Pakistan’s Transgender, Third Gender People Win Monumental Civil Rights Victory

Pakistan’s Transgender, Third Gender People Win Monumental Civil Rights Victory

Pakistan’s National Assembly approved a bill Tuesday that will grant transgender and khawaja sira or third gender people in the country sweeping legal equalities and protections that activists say are “unprecedented” and “will go towards paving the way for betterment of the community.”

“This is a very happy day for everyone,” Bindiya Rana, a prominent transgender activist, told geo.tv Tuesday. “The hard work of all khawaja sirahs has come to fruition today… continuous campaigning for equal rights has helped the country achieve this milestone.”

Khawaja sira is a third gender in some South Asian societies, including India and Pakistan. They are more popularly known abroad as Hijras, although Pakistanis say this is an offensive term.

Syed Naveed Qamar of the Pakistan Peoples Party championed the Transgender Persons (Protection of Rights) Bill 2018 in the National Assembly. The bill passed the Senate in March. Now, all that stands in the way of the bill becoming a law is the signature of Pakistani President Mamnoon Hussain. Hussain has 10 days to decide to veto or sign the bill or it will automatically become law.

The protections the bill provides are numerous and include the ability to obtain a driver’s license and passport; the option to change one’s gender in National Database and Registration Authority (Nadra) records; the prohibition of harassment at home and in public; protection from discrimination by educational institutions, employers, health and trade services, as well as on public transportation and in buying, selling or renting property; equal right to the inheritance of property; the right to vote in elections for all levels of government and equal right to pursue public office; separate rooms for detainment in jails; government-established “safe houses” that will provide medical and educational facilities and psychological counseling; and a government promise to ensure equal employment opportunities. In addition, a penalty of 50,000 rupees ($432) will be issued to people who force trans people to beg.

Kami Sid, a transgender activist who is also Pakistan’s first trans model, told Images Tuesday, “This bill is a collective approach of the people and it’s a wonderful move. It talks about important issues concerning the trans community and highlights their inclusiveness in society.”

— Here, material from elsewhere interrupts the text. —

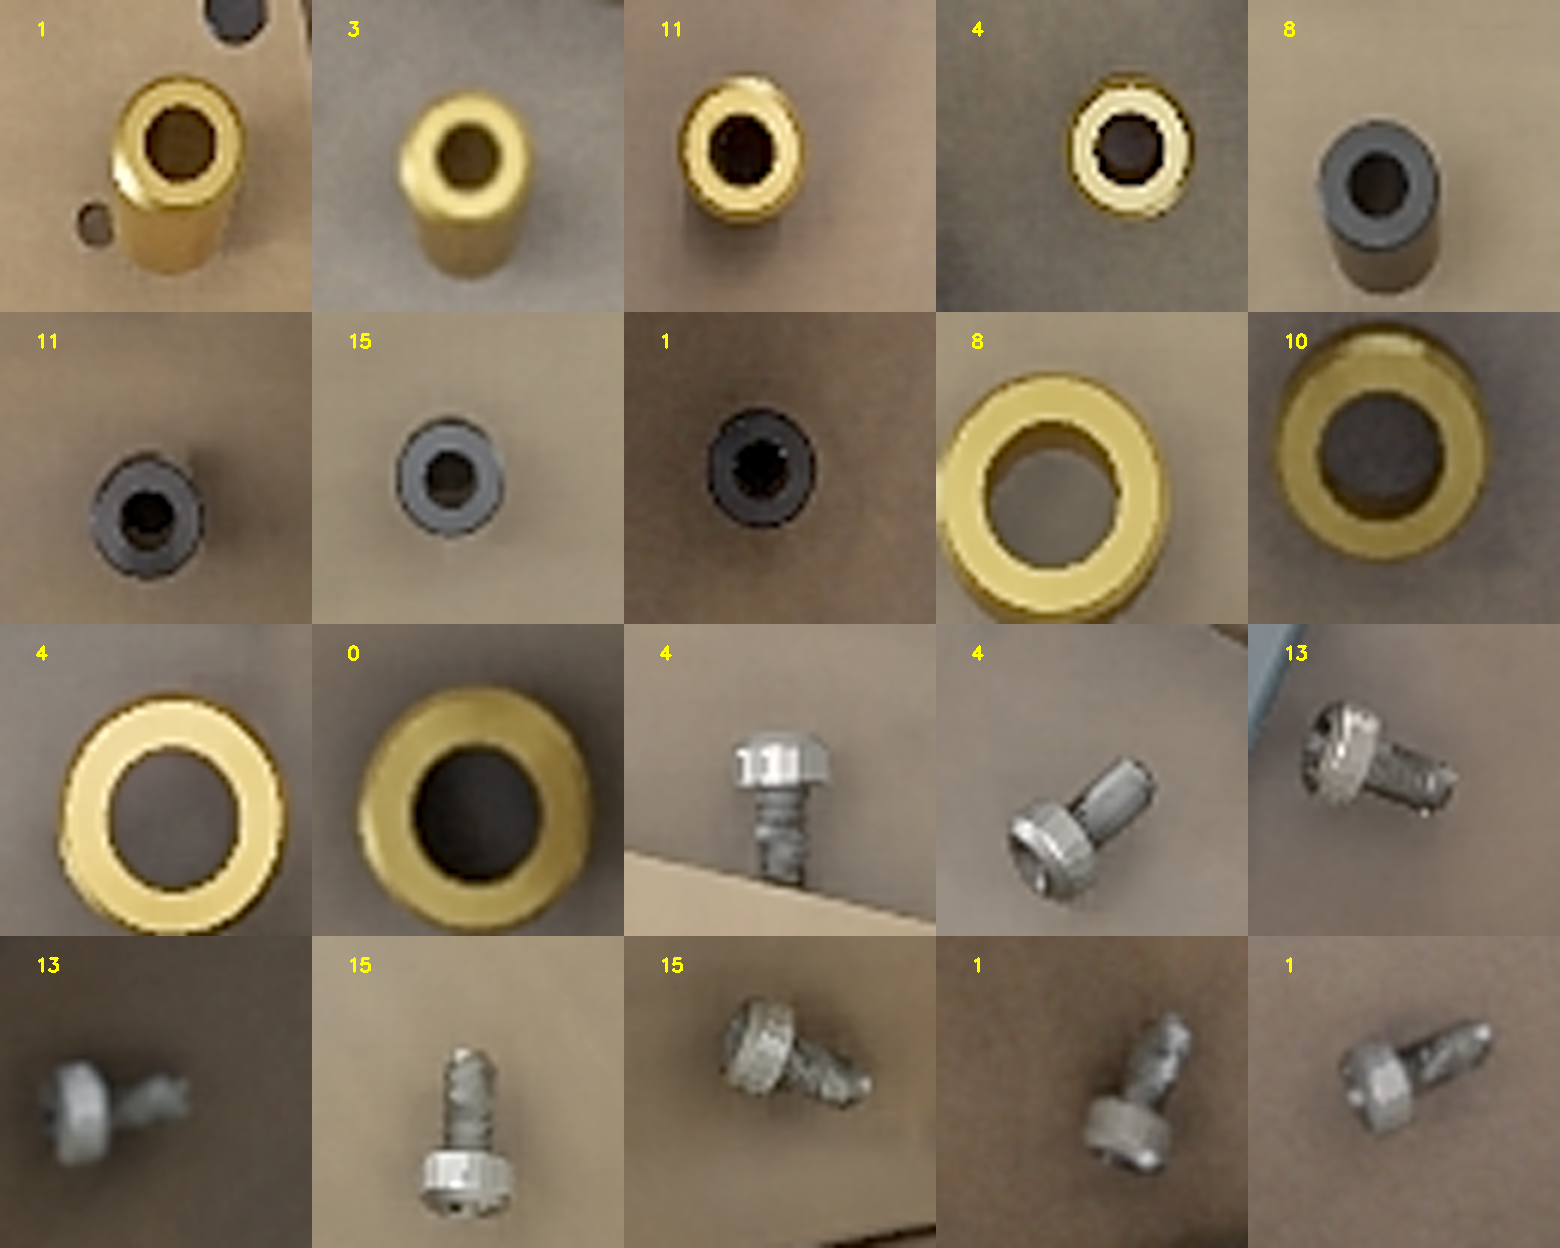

“I want this to be remembered each year as National Trans Day,” she said. “We’ve been a neglected minority for so long but we’re now proving that we can do so much for ourselves. We’ll see more success stories in the future.”

Marvia Malik, Pakistan’s first transgender news anchor, who is also a civil rights activist and proponent of the bill, told Images in a March spotlight interview on her career that trans and khawaja sira people “are forced to dance and beg because they have no other means to make ends meet. When they are shunned by families, they have nowhere else to go. My trans friends who have masters degrees don’t have jobs which is why they end up on streets or become sex workers. This is why I want to push for a law so a transgender, if disowned, can make a living out of the share in property.”

Another activist, Mehlab Jameel, from the NGO Naz Pakistan, told Images they were “still in a state of disbelief.” They noted the alliance of groups and organizations that had their input in the bill and made this victory possible.

“I am very happy and thankful to the parliamentarians who took this initiative forward,” they told Images. “This was a collective effort of the community and its wonderful allies, specially Feminist Collective. The bill incorporated input from all stakeholders from diverse backgrounds and went through a long and stringent process. This bill is unprecedented in its nature and will go towards paving the way for betterment of the community.”

“We are making history,” they said. Jameel also noted in a later tweet how this was also “the beginning of the undoing of history, of colonial regimes of legality.” Some of the most virulently anti-LGBTQ laws in South Asia date to the Indian and Pakistani Penal Codes of 1860, imposed by the British Empire, which ruled the region until 1947. It equated same-gender love (and equates trans people with their biological reproductive organs) with bestiality and pedophilia and prescribed horrific punishments that included lashing and death by stoning.

However, the bill’s passage comes too late for Muni, a trans woman who was murdered May 4 in the northwestern Khyber Pakhtunkhwa province. Human Rights Watch reported at the time that Muni was shot after she was unable to produce change for a 1,000 rupee note to be used to “shower” transgender dancers at a wedding. She was the fourth trans person killed in Pakistan this year and the 57th since 2015, according to data collected by HRW.

Last year, Pakistan’s Azcorp Entertainment joined the cultural struggle against transphobia, announcing it was launching a new comic book, “Basila & the Street Crew,” that tells the story of a young orphaned girl who is raised by a transgender woman. Co-creator Anain Shaikh noted, “I wanted the transgender characters to be ‘normal’ and not caricatures… I didn’t want any stereotypical moves or looks for them. That would defeat the purpose, if they are sort of funny. To counter that, we delved into their personality,” Images reported last August.

In addition, Lahore recently established an old-age home for the city’s large transgender community, which is reckoned to be above 10,000 people, the Tribune Express reported April 30. The facility will provide housing and medical care for Lahore’s elderly trans community free of charge.